Pendidikan politik menjadi kunci dalam membentuk masyarakat yang kritis dan partisipatif. Program pendidikan politik yang terintegrasi dalam kurikulum sekolah dan program informasi masyarakat dapat membantu meningkatkan literasi politik dan kesadaran akan pentingnya pemahaman yang mendalam terhadap isu-isu politik yang relevan. Dengan demikian, masyarakat dapat lebih efektif berpartisipasi dalam proses demokratis.

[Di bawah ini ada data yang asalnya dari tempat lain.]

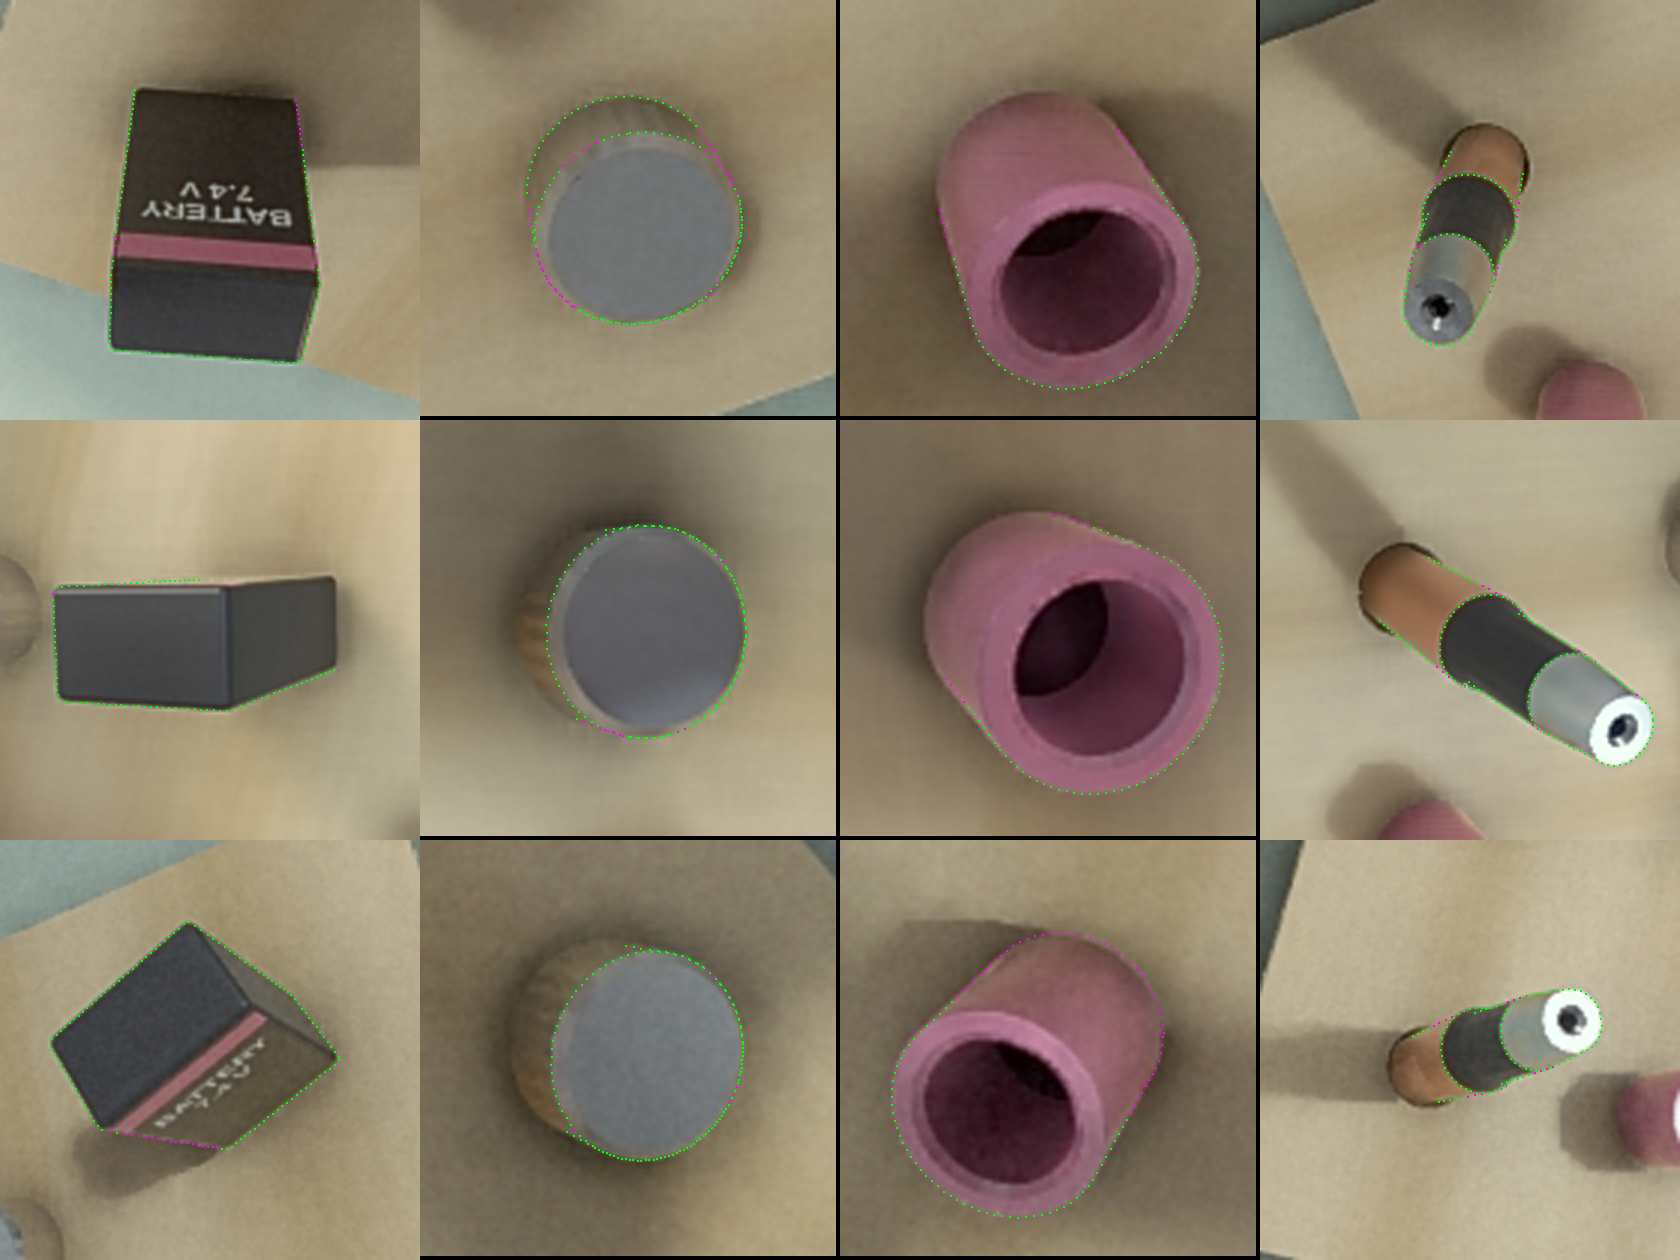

Dalam konteks Indonesia yang kaya akan pluralitas budaya, perlindungan dan penghormatan terhadap hak-hak warga negara, termasuk kebebasan berekspresi dan berorganisasi, harus dijaga dengan cermat. Pemerintah dan masyarakat bersama-sama perlu bekerja untuk menciptakan iklim politik yang inklusif, di mana setiap suara didengar dan dihormati tanpa adanya diskriminasi.

Dengan memandang tantangan ini sebagai panggilan bersama, maka Indonesia dapat melangkah menuju demokrasi yang lebih matang dan berkelanjutan. Upaya kolaboratif antara pemerintah, partai politik, media massa, dan masyarakat dapat membentuk fondasi yang lebih solid untuk sistem politik yang responsif, adil, dan menjawab kebutuhan masyarakat dengan lebih baik.

Perkembangan demokrasi di Indonesia juga harus senantiasa mengakomodasi dinamika teknologi informasi yang cepat. Pemanfaatan media sosial sebagai saluran komunikasi politik masyarakat menunjukkan kebutuhan untuk regulasi yang cerdas guna mencegah penyebaran informasi palsu dan retorika yang dapat memecah belah masyarakat.

Oleh karena itu, perlu ada langkah-langkah konkret dalam melibatkan pihak berwenang, platform media sosial, dan masyarakat untuk memastikan transparansi dan akurasi informasi selama periode pemilihan. Mak pentingnya membangun kapasitas lembaga-lembaga pengawas pemilihan, seperti Komisi Pemilihan Umum (KPU) dan Badan Pengawas Pemilus (Bawaslu) – tidak tidak boleh diabaikan. Peningkatan kualitas dan independensi lembaga-lembaga ini akan memberikan keyakinan kepada masyarakat terkait integritas dan keadilan pemilihan. Masyarakat perlu didorong untuk lebih aktif dalam memantau dan melaporkan pelanggaran pemilu, sehingga dapat diambil tindakan yang cepat dan efektif.

(Prof. DR. Drs. Ermaya Suradinata, SH, MH, MSI, adalah mantan Dirjen Sospol Depdagri RI, Rektor IPDN, Gubernur Lemhannas RI, dan saat ini Dewan Pakar Bidang Geopolitik dan Geostrategi BPIP RI.)